Otello dans les ors de Venise – La Fenice, Venise
Gilles Kraemer
Déplacement et séjour personnel à Venise
Première, samedi 23 novembre 2024.
Otello, acte II © Photo Michele Crosera, générale, Teatro La Fenice, Venise.
La Fenice jouait de malchance avec Otello, soirée cravate noire, devant ouvrir ce 21 novembre la saison 2024/2025 du temple lyrique vénitien. Représentation annulée, grève, comme pour les premières de Turandot le 30 août et de La fabbrica illuminata – Erwartung le 13 septembre. Fin de mandat agitée pour le surintendant et directeur artistique Fortunato Ortombina – directeur artistique depuis 2007, surintendant depuis 2017 -, présent ce soir là, nommé officiellement ce 1er septembre surintendant et directeur artistique du Teatro alla Scala.
Ce fut La traviata qui ouvrit la saison lyrique 2024/2025 du Teatro La Fenice ! (1)
Otello, acte III © Photo Michele Crosera, générale, Teatro La Fenice, Venise.
Grand vainqueur de cette première d’Otello, avant même la première note, Myung-Whun Chung, aimé, adoré, largement applaudi par la salle, Son public vénitien à ses pieds tout au long de cette représentation.
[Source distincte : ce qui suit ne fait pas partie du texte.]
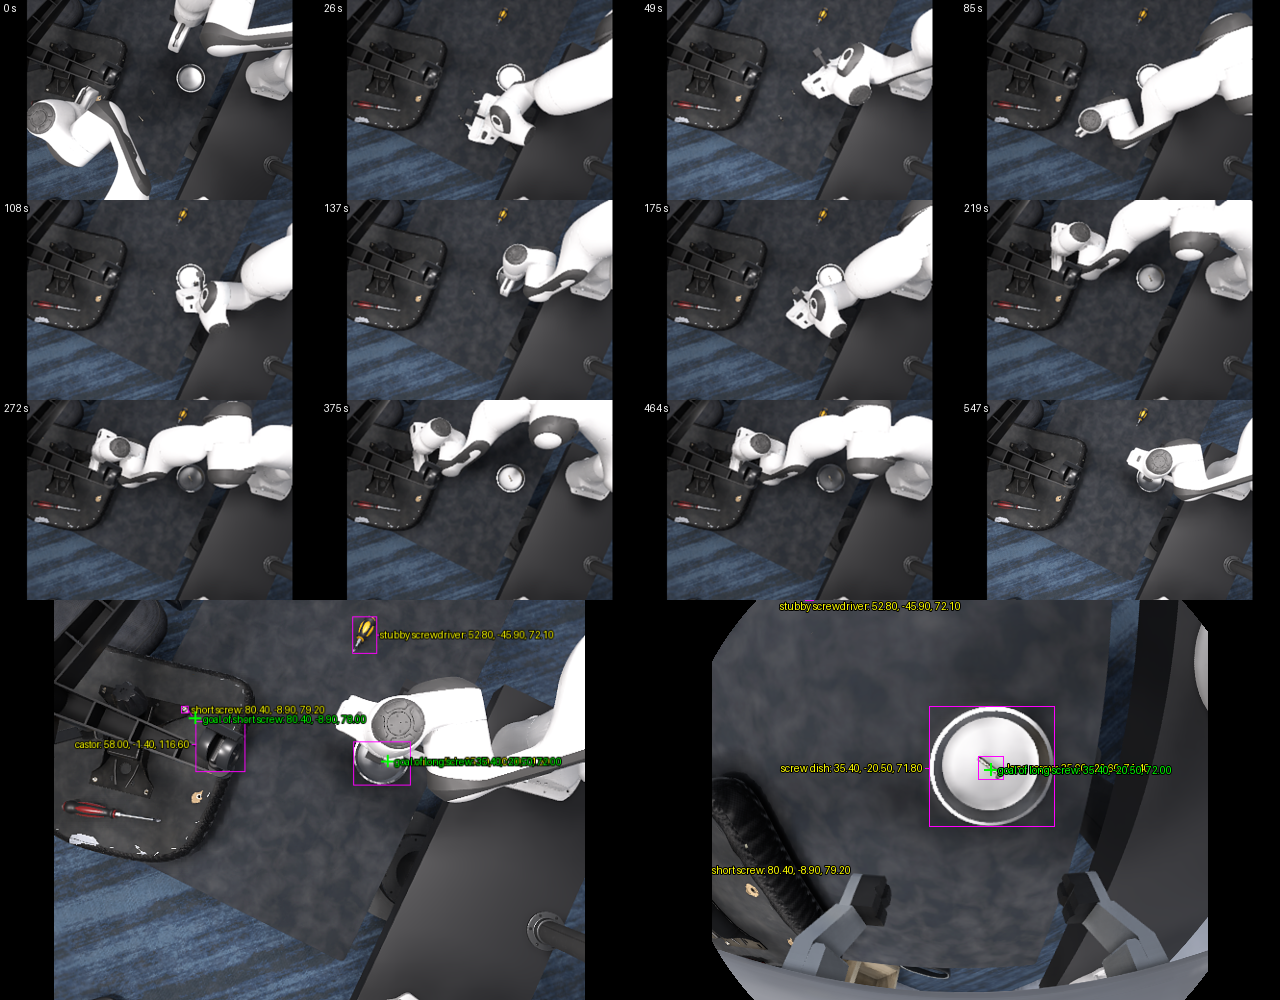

Ce soir, plutôt cette matinée, c’est la quatrième fois qu’il dirige à Venise cet opéra, à chaque fois dans une mise en scène différente de ce drame dont la figure centrale pour lui est Iago qu’il caractérise comme un personnage à plusieurs lectures alors que Desdemona est un ange et Otello un guerrier.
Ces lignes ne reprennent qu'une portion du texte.